Mathis v. McDonald

Decision Date19 August 2016
Docket Number2015–7094
Citation834 F.3d 1347 (Mem)
Parties Freddie H. Mathis, Claimant–Appellant, v. Robert A. McDonald, Secretary of Veterans Affairs, Respondent–Appellee.
CourtU.S. Court of Appeals — Federal Circuit

Mark Ryan Lippman, The Veterans Law Group, La Jolla, CA, for ClaimantAppellant.

William James Grimaldi, Department of Justice, Y. Ken Lee, Samantha Ann Syverson, Department of Veterans Affairs, Washington, DC, for RespondentAppellee.

Linda E. Blauhut, Jennifer Ann Zajac, Paralyzed Veterans of America, Washington, DC, for Paralyzed Veterans of America, Amicus Curiae.

Kenneth M. Carpenter, Esq., Law Offices of Carpenter Chartered, Topeka, KS, for National Organization of Veterans Advocates, Inc., Amicus Curiae.

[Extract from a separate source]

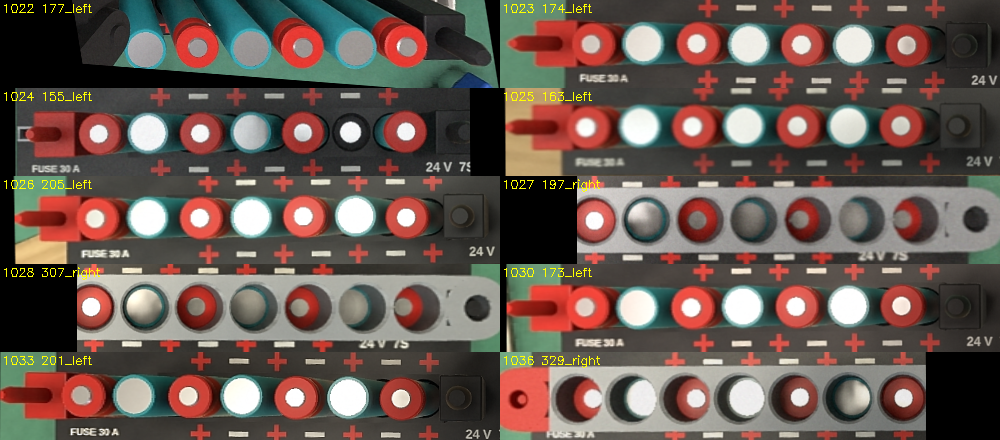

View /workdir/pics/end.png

Before Prost, Chief Judge, Newman, Lourie, Dyk, Moore, O'Malley, Reyna, Wallach, Taranto, Chen, Hughes, and Stoll, Circuit Judges.

Dyk, Circuit Judge, concurs in the denial of the petition for rehearing en banc.

Hughes, Circuit Judge, with whom Prost, Chief Judge, Lourie, O'Malley, Taranto, and Chen, Circuit Judges, join, concurs in the denial of the petition for rehearing en banc.

Reyna, Circuit Judge, with whom Newman and Wallach, Circuit Judges, join, dissents from the denial of the petition for rehearing en banc.

Stoll, Circuit Judge, with whom Newman, Moore, and Wallach, Circuit Judges, join, dissents from the denial of the petition for rehearing en banc.

ON PETITION FOR REHEARING EN BANC

Per Curiam.

ORDER

A petition for rehearing en banc was filed by claimant-appellant Freddie H. Mathis. A response to the petition was invited by the court and filed by the respondent-appellee Robert A. McDonald. Two motions for leave to file amici curiae briefs were also filed and granted by the court.

The petition, response, and briefs of amici curiae were referred to the panel that heard the appeal, and thereafter were referred to the circuit judges who are in regular active service. A poll was requested, taken, and failed.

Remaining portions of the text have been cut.